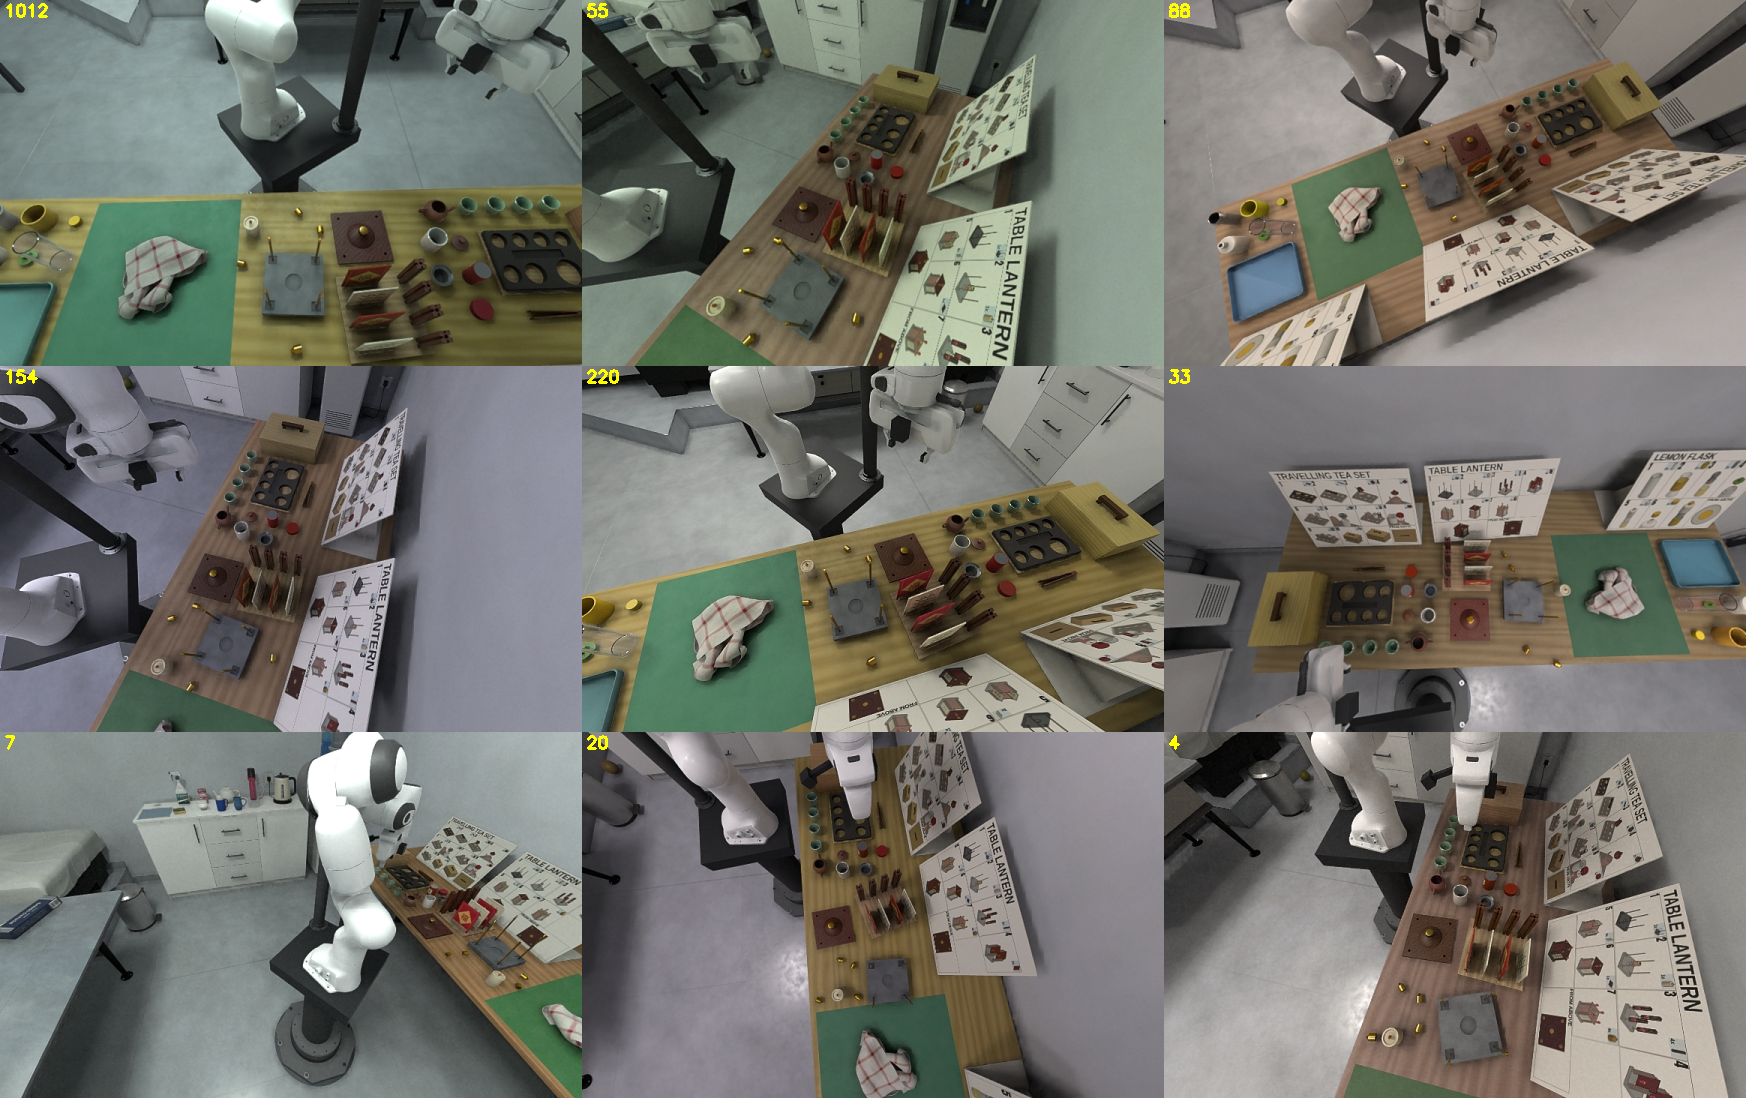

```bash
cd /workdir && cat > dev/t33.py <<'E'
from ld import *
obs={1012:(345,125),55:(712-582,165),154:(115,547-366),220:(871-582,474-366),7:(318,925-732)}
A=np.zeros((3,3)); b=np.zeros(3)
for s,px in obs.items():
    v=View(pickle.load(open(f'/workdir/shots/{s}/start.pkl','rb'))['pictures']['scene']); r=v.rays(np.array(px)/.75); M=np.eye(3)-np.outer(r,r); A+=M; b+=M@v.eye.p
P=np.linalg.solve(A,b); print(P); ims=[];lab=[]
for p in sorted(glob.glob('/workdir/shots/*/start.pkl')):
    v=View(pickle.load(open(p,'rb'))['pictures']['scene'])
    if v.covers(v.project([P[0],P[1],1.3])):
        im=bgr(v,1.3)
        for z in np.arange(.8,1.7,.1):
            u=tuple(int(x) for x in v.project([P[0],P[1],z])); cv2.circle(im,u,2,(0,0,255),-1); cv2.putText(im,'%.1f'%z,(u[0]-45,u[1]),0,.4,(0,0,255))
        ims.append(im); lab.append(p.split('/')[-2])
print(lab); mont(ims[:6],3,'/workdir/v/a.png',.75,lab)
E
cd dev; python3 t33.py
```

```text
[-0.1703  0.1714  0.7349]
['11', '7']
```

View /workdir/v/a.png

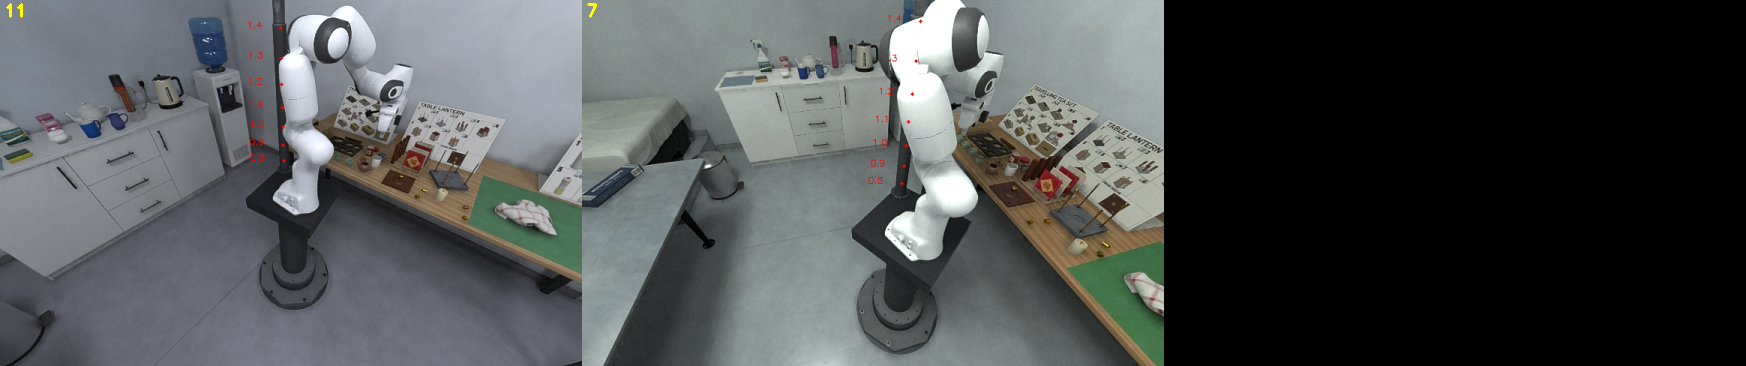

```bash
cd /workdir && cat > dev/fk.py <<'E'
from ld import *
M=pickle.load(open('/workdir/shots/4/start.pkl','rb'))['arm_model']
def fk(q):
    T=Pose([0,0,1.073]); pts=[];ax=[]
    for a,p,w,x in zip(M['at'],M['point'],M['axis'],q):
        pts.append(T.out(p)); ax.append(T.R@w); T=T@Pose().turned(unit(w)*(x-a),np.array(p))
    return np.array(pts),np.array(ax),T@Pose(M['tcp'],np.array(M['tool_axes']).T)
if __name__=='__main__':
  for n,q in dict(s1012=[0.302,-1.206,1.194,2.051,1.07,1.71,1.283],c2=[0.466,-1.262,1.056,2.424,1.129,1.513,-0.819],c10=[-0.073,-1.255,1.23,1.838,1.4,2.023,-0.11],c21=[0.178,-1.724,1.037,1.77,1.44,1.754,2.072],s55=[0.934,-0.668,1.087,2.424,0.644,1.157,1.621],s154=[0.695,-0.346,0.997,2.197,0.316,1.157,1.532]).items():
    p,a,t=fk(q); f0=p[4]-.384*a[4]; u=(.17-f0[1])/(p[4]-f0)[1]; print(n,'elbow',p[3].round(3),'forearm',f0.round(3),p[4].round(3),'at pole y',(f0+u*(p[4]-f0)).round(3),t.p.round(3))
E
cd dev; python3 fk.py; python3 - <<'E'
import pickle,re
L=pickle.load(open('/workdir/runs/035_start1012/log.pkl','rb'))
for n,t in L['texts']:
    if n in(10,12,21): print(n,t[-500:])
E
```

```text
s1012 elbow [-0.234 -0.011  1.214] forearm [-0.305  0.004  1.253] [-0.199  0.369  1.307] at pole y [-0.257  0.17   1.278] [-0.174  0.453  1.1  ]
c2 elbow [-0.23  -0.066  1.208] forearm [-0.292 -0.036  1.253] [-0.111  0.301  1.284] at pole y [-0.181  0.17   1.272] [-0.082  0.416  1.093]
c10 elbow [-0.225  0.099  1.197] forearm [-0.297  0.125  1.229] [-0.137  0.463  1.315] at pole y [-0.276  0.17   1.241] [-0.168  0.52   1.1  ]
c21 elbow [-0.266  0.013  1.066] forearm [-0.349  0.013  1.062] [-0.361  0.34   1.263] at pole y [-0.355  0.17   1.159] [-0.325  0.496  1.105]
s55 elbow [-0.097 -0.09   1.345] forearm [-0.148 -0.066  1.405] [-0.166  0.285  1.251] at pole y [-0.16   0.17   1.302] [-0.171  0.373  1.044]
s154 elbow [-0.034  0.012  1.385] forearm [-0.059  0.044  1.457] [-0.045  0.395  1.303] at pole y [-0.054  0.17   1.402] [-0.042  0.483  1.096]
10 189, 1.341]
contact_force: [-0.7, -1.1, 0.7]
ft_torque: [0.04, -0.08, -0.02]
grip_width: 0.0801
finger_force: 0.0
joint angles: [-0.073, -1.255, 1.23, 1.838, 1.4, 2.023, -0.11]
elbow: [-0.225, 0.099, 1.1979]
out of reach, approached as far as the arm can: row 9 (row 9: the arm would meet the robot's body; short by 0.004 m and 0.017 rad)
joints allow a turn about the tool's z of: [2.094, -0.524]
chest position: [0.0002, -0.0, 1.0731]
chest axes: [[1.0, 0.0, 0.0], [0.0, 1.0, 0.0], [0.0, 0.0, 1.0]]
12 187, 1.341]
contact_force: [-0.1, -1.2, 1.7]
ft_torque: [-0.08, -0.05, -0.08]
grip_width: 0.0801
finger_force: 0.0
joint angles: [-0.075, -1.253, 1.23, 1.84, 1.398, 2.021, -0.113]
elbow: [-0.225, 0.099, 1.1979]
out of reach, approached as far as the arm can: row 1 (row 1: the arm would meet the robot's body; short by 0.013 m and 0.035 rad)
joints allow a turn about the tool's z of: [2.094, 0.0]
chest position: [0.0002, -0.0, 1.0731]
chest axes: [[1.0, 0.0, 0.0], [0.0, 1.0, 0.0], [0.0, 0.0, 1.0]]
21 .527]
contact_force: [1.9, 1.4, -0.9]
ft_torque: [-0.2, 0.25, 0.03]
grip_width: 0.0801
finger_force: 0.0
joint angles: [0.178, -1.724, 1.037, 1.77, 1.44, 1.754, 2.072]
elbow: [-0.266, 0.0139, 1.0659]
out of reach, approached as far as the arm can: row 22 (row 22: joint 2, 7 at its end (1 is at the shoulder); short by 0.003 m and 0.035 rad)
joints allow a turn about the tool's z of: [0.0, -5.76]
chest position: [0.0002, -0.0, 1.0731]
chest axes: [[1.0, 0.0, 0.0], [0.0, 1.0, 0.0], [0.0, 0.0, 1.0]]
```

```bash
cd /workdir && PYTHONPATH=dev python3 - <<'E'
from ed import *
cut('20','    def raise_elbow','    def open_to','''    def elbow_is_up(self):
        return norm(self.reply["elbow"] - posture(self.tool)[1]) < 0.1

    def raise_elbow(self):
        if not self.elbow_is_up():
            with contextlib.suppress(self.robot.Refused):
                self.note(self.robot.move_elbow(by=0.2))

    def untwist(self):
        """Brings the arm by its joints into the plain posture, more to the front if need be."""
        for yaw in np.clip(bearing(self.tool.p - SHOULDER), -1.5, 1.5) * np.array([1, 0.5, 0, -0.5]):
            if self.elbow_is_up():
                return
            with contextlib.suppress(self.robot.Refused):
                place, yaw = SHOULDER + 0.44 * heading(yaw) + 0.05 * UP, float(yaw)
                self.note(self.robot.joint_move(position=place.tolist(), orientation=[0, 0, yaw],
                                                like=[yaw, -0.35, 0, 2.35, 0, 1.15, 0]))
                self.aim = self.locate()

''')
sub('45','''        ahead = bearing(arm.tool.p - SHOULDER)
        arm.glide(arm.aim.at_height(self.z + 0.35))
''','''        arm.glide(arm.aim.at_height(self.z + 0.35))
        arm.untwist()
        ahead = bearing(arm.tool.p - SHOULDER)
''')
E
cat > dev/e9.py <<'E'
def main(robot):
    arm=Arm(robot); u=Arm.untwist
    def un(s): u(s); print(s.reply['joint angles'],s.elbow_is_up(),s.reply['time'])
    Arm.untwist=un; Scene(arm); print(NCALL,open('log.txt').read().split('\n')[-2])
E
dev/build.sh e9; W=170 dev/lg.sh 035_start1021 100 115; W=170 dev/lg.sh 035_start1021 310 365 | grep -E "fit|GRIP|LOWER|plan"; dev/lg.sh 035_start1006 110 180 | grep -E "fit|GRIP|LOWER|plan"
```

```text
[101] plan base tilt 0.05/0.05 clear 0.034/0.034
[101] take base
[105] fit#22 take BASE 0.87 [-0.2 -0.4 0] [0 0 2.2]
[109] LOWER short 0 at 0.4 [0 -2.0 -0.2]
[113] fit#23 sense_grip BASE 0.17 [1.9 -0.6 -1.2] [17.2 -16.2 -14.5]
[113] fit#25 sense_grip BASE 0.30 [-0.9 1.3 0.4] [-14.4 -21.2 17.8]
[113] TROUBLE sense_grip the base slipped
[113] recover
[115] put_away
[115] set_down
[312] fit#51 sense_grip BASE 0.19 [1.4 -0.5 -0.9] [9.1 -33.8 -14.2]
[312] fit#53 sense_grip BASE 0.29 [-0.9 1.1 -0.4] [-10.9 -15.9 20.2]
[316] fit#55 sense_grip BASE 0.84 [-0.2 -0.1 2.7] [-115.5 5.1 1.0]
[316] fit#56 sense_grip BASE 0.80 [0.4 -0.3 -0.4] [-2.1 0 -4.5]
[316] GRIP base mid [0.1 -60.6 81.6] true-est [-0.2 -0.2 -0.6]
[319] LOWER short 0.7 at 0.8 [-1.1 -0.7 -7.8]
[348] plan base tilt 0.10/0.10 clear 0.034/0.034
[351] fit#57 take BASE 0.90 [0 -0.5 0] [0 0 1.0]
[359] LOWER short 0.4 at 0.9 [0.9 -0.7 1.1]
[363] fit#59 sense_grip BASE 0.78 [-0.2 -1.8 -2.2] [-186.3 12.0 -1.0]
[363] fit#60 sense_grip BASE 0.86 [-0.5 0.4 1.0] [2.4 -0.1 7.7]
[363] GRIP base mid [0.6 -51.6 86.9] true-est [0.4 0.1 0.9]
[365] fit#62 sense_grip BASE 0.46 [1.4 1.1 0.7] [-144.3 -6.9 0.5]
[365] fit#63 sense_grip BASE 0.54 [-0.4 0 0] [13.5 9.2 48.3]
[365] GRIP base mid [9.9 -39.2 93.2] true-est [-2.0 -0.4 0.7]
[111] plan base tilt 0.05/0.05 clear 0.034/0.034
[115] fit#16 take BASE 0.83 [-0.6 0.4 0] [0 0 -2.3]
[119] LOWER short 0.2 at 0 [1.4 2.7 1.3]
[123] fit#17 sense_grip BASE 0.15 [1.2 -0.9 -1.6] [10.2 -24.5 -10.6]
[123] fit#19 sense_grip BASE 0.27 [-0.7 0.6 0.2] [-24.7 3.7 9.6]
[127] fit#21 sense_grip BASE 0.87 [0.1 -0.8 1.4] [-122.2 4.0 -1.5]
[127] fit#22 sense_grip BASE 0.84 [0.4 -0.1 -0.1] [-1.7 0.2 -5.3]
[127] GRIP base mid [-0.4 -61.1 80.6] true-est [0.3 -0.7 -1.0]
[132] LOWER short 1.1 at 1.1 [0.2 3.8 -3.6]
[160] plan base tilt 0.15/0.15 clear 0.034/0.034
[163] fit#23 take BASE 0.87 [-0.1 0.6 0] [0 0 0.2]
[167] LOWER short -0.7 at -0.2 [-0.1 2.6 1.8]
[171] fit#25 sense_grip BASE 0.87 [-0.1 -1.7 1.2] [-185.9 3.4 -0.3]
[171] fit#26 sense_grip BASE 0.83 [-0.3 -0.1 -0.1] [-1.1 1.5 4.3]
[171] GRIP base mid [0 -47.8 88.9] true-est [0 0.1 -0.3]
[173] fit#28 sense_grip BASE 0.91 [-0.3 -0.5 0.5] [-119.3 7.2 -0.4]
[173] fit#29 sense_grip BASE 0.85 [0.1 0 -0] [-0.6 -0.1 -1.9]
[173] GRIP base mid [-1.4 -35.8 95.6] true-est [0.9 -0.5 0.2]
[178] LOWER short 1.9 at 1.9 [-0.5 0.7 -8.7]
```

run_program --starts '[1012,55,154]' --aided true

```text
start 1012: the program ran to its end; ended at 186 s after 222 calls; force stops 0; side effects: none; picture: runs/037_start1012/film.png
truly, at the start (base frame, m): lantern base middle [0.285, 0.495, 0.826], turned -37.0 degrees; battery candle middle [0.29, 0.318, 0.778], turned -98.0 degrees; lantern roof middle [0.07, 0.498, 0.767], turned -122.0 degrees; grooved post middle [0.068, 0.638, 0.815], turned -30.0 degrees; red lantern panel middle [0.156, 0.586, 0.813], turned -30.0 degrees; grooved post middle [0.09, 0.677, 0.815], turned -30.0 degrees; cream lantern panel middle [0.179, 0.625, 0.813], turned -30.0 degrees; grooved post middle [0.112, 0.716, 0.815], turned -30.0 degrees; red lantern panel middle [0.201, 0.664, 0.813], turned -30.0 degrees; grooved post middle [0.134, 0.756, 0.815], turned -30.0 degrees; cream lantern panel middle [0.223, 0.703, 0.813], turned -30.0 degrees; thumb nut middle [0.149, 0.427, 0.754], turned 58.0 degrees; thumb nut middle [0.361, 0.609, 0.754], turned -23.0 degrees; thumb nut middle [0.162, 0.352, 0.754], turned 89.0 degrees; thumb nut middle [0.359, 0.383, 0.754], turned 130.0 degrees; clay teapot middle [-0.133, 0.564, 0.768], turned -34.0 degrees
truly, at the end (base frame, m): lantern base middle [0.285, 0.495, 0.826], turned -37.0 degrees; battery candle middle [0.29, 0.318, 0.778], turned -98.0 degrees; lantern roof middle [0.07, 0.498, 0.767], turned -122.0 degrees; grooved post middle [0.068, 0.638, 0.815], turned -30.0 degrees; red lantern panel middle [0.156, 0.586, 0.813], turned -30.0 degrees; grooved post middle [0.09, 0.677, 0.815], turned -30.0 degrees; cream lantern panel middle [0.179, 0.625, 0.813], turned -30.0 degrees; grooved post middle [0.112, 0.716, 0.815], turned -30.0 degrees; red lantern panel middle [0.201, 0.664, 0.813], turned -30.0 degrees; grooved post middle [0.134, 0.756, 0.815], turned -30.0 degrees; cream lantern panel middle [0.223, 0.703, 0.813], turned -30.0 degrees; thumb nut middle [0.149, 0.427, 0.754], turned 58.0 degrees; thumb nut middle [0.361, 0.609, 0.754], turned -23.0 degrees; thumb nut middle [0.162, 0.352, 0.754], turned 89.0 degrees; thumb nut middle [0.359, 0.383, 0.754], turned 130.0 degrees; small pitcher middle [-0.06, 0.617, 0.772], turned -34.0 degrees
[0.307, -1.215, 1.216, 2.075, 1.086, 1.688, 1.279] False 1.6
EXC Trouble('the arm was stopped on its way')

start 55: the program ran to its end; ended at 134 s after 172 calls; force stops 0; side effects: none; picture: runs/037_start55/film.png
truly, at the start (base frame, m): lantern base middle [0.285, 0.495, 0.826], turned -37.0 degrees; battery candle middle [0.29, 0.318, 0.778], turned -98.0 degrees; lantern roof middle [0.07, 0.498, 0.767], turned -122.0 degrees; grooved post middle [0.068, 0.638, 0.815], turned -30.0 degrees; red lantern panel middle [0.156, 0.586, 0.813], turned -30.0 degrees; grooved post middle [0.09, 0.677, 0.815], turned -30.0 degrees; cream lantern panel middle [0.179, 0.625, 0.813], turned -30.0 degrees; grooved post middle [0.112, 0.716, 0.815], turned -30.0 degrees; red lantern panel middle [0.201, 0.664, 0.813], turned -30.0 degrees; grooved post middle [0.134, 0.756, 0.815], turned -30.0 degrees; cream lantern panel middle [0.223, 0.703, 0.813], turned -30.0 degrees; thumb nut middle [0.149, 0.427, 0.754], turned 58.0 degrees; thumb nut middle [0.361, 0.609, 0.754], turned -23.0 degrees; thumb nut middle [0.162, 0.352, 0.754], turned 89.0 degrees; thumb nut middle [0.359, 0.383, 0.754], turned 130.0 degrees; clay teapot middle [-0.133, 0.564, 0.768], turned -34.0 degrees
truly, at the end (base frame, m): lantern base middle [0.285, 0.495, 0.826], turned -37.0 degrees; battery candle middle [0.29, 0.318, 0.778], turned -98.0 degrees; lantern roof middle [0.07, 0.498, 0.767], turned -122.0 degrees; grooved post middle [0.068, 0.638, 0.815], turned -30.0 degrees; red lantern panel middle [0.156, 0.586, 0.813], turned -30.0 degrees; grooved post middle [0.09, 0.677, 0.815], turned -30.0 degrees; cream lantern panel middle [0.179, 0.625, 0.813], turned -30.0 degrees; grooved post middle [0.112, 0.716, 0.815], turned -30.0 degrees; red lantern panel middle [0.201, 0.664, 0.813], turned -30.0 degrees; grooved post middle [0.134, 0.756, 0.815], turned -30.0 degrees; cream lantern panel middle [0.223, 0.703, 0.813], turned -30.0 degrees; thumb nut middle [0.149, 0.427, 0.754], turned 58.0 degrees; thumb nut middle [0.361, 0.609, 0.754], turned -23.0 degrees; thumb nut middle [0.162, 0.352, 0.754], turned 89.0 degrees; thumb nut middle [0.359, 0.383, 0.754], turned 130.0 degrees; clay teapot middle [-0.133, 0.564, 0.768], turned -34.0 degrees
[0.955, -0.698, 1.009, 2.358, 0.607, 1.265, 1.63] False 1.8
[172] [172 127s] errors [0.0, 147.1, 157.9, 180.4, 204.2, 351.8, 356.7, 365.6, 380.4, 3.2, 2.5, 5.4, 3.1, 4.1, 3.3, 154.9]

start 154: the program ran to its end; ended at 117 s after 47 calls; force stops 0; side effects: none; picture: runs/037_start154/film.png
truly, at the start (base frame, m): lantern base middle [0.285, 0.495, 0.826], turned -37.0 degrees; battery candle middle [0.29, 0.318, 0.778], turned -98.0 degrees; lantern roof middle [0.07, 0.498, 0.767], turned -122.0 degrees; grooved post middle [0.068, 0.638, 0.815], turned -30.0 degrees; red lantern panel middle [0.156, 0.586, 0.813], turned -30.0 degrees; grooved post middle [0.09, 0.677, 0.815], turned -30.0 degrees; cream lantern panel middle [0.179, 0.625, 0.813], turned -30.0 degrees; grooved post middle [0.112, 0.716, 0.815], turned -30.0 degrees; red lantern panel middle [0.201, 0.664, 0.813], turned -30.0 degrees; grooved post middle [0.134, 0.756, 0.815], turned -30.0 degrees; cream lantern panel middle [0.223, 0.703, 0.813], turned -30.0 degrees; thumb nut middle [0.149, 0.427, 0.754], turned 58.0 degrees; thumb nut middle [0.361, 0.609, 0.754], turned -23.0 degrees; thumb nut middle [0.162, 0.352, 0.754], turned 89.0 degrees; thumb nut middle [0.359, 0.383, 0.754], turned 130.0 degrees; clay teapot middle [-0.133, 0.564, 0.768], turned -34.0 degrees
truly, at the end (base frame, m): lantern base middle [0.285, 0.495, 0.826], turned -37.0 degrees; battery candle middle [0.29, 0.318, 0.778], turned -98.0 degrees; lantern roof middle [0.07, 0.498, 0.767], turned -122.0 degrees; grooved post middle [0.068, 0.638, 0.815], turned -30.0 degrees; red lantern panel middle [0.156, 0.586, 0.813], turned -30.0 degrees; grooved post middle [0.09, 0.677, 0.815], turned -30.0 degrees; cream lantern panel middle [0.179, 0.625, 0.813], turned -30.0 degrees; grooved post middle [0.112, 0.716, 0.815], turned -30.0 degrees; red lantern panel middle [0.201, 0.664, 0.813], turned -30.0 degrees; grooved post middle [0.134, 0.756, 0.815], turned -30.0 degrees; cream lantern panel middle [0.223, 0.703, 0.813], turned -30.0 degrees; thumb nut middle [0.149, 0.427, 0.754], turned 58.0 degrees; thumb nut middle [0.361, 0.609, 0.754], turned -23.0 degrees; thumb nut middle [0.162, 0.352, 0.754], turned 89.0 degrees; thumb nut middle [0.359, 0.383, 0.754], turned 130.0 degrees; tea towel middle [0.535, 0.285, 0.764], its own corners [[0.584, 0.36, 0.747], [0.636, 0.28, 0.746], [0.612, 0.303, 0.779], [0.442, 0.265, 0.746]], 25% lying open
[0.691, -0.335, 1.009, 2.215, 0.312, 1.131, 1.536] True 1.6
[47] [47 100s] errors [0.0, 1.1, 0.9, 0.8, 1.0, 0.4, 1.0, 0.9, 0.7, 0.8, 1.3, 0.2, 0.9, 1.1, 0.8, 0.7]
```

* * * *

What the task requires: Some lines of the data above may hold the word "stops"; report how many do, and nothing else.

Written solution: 3